How Do I Transition From One Digital Marketing Role to Another?
Apr 04, 2026Meta description: Mid-career marketing pivots happen every day in Australia. The right approach: build evidence in your target role before applying, then frame the move as adjacent, not new.
Most digital marketers in Australia will change role-types at least twice in their first five years. The pivot — from social to email, from coordinator to specialist, from agency to in-house — is normal. The question is how to do it without losing your salary momentum.
The short answer
Build proof of the target role's skills before applying: a portfolio piece, a side project, or a stretch assignment in your current job. Frame the move as adjacent, not a fresh start. Apply for the new role at the same seniority or one step up — never back to junior. Expect 2–5 months for the transition.

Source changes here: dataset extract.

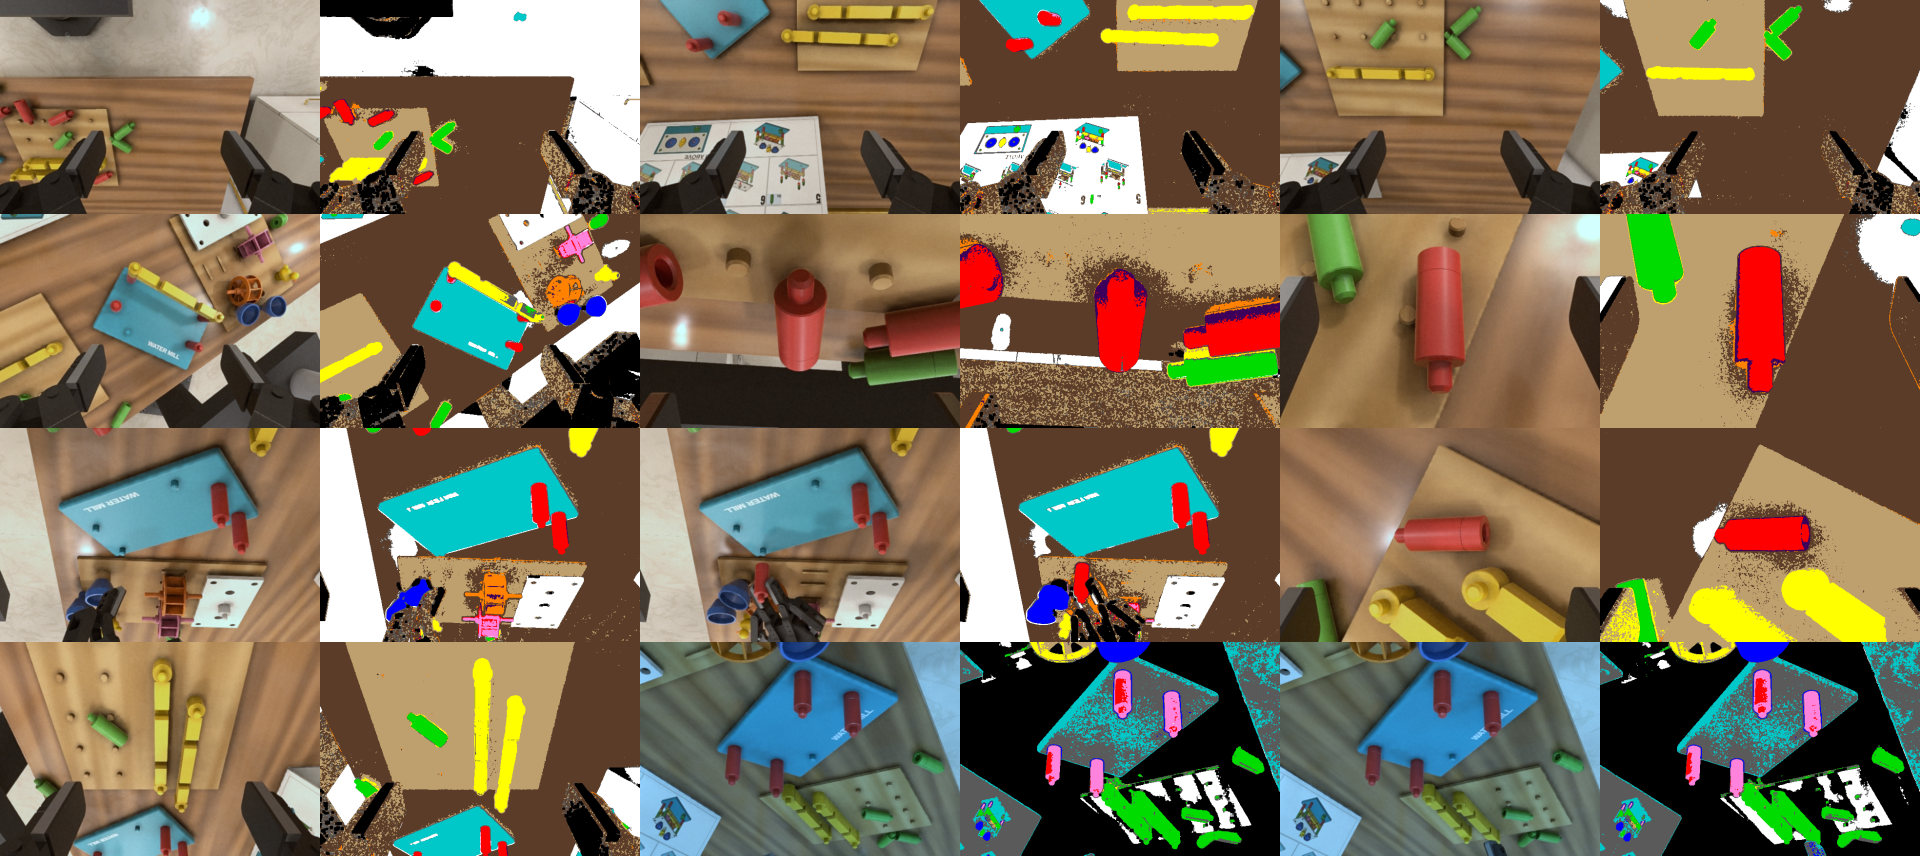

The Adjacent-Move Principle
Australian hiring managers reward "adjacent moves" (Social Coordinator → Content Coordinator, Email Specialist → CRM Manager, Agency Executive → In-House Coordinator) and discount "category jumps" (Social Coordinator → Paid Media Specialist). The closer the adjacency, the smaller the salary risk.
If you're making a category jump, plan for a 6–12 month evidence-building phase before applying. If you're moving adjacent, 2–3 months is usually enough.
How to build evidence inside your current job
This is the highest-leverage move. Find a stretch assignment in your current role that touches the target role:
- Social Coordinator wanting to move to Content: volunteer to write the company's blog.
- Email Specialist wanting to move to CRM Manager: own one cross-team CRM-segmentation project.
- Agency Executive wanting in-house: ask to shadow client-side strategy sessions.
One stretch assignment = one strong portfolio piece for your next role + one strong reference. Better than any external course.
The Pivot-Cadence Framework
Here's the timeline I'd recommend. I call it the Pivot-Cadence Framework.
Month 1–2: Decide on the target role. Identify the 3 specific skills it needs that you lack. Find a stretch assignment or side project that builds at least one.
Month 3–4: Ship one portfolio piece. Update LinkedIn headline subtly toward target role.
Month 5: Begin applying. Frame your CV and cover letter around the adjacent move.
Month 6–7: Interview, offer, transition.
This cadence gives you the evidence to compete with internal-ladder candidates and avoid taking a salary cut.
What most people get wrong
The biggest mistake is applying for the new role before building any evidence in it. Hiring managers see a Social Coordinator applying for an Email Specialist role with zero email work in their portfolio and dismiss within 30 seconds.
The second mistake is accepting a junior-level salary for the new role. Don't reset. Frame your existing seniority as transferable. "I'm a Coordinator looking to move into [adjacent role] at Coordinator level" is the right framing, not "I'm a beginner in [target role]."
The third mistake is changing roles for the wrong reasons. If you're leaving because of a difficult manager or burnout, fix that first — the new role at a new company will surface the same patterns if the underlying issue isn't addressed.
Composite example: Naomi from Sydney (Composite example based on patterns)
Naomi was an 18-month Social Coordinator at a Sydney B2C ecommerce business at $63,000 AUD. She wanted to move into Email/CRM. She volunteered for the company's welcome email rebuild project (3 months), shipped the work, used it as her portfolio headline. Applied for Email Specialist roles at the same seniority. Five interviews, two offers. Accepted a $74,000 AUD Email Specialist role at a Melbourne SaaS. An $11,000 AUD lift, not a step-back. The adjacent move plus internal evidence made the case.
Decision checklist before pivoting
- Is the move adjacent or a category jump? (Adjusts timeline.)
- Have I built at least one piece of evidence in the target role?
- Am I applying at the same seniority, not stepping back?
- Can I articulate why this move in one sentence?
- Am I leaving for the role, not from the role?
Frequently asked questions
Is it harder to pivot from agency to in-house, or vice versa?
Both happen often. Agency-to-in-house is slightly easier in AU because in-house teams value the breadth-of-clients exposure. In-house-to-agency requires demonstrating you can handle multiple accounts.
How does pay change in a pivot?
Adjacent moves typically yield a 5–15% bump (you're at-level + arriving with fresh perspective). Category jumps may produce flat moves or small decreases.
Should I tell my current employer I'm pivoting?
Only if they can help (stretch assignment, internal move). Otherwise, keep the search confidential until you have an offer.
Is pivoting harder for older marketers?
Generally no — the evidence-building approach works regardless of age. See starting a digital marketing career at any age.